Kata Kemenkes Soal Bocah di Aceh yang Lumpuh Setelah Vaksin MR

Editor: Fathul Khair Akmal
Kata Kemenkes Soal Bocah di Aceh yang Lumpuh Setelah Vaksin MR
Vaksin Measles Rubella - Reuters

RAKYATKU.COM - Seorang anak berusia 7 tahun bernama Helmi Stanyah dikabarkan mengalami kelumpuhan dan kini hanya mampu berbaring di ranjang RS Zainal Abidin, Banda Aceh. Helmi dikabarkan tak bisa berjalan setelah beberapa hari sebelumnya menjalani imunisasi measles dan rubella (MR). Beruntung, kondisinya kini semakin membaik.

Ibu Helmi, Dewi Rani, menyebutkan bahwa Helmi menjalani imunisasi pada 1 Agustus 2018. Setelahnya, Helmi sempat terkena demam tinggi. Kondisinya bahkan memburuk keesokan harinya hingga kakinya tidak bisa digerakkan.

Dewi pun kemudian melarikannya ke rumah sakit yang ada di Pidie. Setelah beberapa hari, Helmi kemudian dirujuk ke RS Zainal Abidin, Banda Aceh agar mendapatkan penanganan medis yang lebih baik. Setelahnya, kondisinya membaik dan kakinya kini mulai mampu digerakkan kembali.

“Kondisi Helmi sudah lebih baik. Dulu tangan dan kakinya kaku, kini sudah bisa digerakkan sedikit demi sedikit,” ucap Dewi.

Awalnya, Dewi melarang Helmi menjalani vaksin MR karena sedang demam, tapi Helmi sendiri bersikukuh ingin mendapatkannya.

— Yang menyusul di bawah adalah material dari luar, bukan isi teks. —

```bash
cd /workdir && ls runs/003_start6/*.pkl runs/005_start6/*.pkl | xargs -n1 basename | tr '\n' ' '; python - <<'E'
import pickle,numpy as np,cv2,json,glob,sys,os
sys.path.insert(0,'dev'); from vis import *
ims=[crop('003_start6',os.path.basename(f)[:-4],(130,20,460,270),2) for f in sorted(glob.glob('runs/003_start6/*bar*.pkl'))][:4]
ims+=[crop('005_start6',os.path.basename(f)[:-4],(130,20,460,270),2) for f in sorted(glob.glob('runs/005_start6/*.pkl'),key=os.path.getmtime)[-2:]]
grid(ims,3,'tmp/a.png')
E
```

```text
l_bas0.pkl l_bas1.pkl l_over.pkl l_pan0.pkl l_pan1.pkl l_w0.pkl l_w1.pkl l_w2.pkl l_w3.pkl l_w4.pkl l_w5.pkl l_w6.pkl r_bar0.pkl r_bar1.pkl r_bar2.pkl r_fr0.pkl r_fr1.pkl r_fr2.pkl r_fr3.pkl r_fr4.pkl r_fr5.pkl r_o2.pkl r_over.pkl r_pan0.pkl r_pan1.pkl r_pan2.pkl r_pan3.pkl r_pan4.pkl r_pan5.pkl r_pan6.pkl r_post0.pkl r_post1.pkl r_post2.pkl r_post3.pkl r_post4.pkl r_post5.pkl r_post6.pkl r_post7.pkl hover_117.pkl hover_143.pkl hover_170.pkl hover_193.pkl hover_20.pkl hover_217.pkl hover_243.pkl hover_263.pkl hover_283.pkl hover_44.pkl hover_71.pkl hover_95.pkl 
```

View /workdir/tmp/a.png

Kepala Dinas Kesehatan Aceh, dr. Hanif, menyebut kondisi Helmi tidak disebabkan oleh imunisasi MR. Penyakit ini kebetulan saja datang bersamaan saat divaksin MR.

“Tidak terkait sama sekali dengan imunisasi. Vaksin MR tidak menyebabkan efek samping ini,” ucap dr. Hanif.

Hal yang sama juga diungkapkan oleh dr. Kirana Pritasari, MQIH, Direktur Jenderal Kesehatan Kemenkes RI. Menurut dr. Kirana, vaksin ini sudah diuji sehingga sudah jelas apa efek sampingnya. Vaksin ini juga sudah dibuat sedemikian rupa agar tidak menyebabkan efek samping bagi kesehatan.

Meskipun begitu, Kemenkes mengaku akan tetap menelusuri hal ini dan mengirimkan tim ke Aceh untuk melakukan verifikasi. Tim ini khusus untuk menangani Kejadian Ikutan Pasca Imunisasi (KIPI).